An opportunity to hear a speaker I was interested in had come up.  I invited four friends to go, and I volunteered to drive. Creepers. What was I thinking? The conference was in Virginia. Amazingly, we got there with no problem at all.  We were on time, we hadn’t had any car trouble, things were going swimmingly.

Two days and several hours of sitting, listening, and eating, and we were ready for the return trip. We did just fine until we came to the place just south of the city where the signs make a feeble attempt to direct you to I-95.  Now, keep in mind that this took place in maybe 1976. All the improvements (I use the word loosely) that we have now hadn’t been made yet.  It was like unraveling a huge pile of knotted-up yarn to navigate the turns, unless you were familiar and very brave.  I was neither.

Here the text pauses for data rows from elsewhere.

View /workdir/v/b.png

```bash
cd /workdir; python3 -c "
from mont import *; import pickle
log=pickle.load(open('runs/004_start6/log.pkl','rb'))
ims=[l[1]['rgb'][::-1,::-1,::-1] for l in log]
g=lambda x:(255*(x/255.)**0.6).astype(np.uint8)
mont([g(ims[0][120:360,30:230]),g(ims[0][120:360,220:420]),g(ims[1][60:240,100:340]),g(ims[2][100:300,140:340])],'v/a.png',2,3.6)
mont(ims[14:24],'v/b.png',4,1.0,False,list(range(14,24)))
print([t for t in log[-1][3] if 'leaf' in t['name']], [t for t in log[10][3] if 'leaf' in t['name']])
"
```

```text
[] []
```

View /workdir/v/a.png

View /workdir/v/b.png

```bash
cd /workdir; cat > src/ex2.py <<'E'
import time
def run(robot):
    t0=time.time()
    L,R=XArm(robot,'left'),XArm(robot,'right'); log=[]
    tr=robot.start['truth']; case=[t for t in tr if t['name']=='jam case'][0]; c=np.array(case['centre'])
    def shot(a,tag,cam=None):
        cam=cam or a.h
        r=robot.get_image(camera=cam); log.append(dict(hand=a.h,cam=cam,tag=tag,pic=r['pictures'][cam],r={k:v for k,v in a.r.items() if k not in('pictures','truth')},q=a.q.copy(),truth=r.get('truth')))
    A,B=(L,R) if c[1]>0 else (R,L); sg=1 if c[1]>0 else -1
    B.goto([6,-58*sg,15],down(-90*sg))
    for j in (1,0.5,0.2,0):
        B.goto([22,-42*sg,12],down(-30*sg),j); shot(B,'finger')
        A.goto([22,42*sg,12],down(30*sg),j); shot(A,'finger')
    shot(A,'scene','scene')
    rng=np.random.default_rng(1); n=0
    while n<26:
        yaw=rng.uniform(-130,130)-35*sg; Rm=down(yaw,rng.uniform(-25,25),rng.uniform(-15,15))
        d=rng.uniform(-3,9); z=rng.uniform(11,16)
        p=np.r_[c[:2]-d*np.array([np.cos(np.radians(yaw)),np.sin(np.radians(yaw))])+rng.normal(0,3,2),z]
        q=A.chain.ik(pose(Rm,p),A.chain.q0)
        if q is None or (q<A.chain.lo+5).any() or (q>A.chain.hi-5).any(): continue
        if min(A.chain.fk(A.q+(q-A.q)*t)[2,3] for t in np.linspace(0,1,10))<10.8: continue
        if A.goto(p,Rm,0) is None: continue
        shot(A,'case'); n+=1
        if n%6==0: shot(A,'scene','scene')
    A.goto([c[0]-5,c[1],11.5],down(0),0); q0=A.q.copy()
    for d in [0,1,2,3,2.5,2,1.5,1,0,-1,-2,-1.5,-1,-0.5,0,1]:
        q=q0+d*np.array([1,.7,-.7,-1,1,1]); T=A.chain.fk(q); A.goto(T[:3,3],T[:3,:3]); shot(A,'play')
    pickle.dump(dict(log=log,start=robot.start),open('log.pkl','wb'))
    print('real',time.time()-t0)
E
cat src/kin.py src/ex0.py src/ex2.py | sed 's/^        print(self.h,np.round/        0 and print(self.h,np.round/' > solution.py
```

We missed the exit. No, missed the exit.Image

Several miles and lots of perspiration later, I’ll never know how it happened, but we were on the Schuylkill Expressway. Out here, we call it the “Sure-kill.” (The right way to say it, if you’re interested, is school-kull.)

By now it was fully dark, and I was completely terrified.  Terry had specifically warned me about getting the right exit, or I’d end up right where I was. Hoo boy.  Talk about white-knuckles!  Only two of my co-travelers were familiar with our position, and they calmly misdirected me a couple of times. We drove through dark, gorgeous neighborhoods as well as dark, not-so-gorgeous neighborhoods. We were all scared, all trying to act as if we weren’t.  Except for me. I didn’t care.  I just wanted to get OUT of there!

Finally, finally, I saw an exit for a route I knew would take us out of the city and into the northern suburbs. My relief was so great I actually cried. We stopped at what I hoped was a safe gas station and I used a pay phone to call Terry. All our husbands had been on the phone with each other by this time, because we were several hours later than we should have been. Terry calmed me down, gave me brief and specific directions for getting home, and even complimented me on making it out of the maze with no damage to the car. The only damage was to my nerves, which were completely shot. I was numb, which was probably a good thing.

I gassed up the car and off we went, five travelers on a journey none of us would ever forget.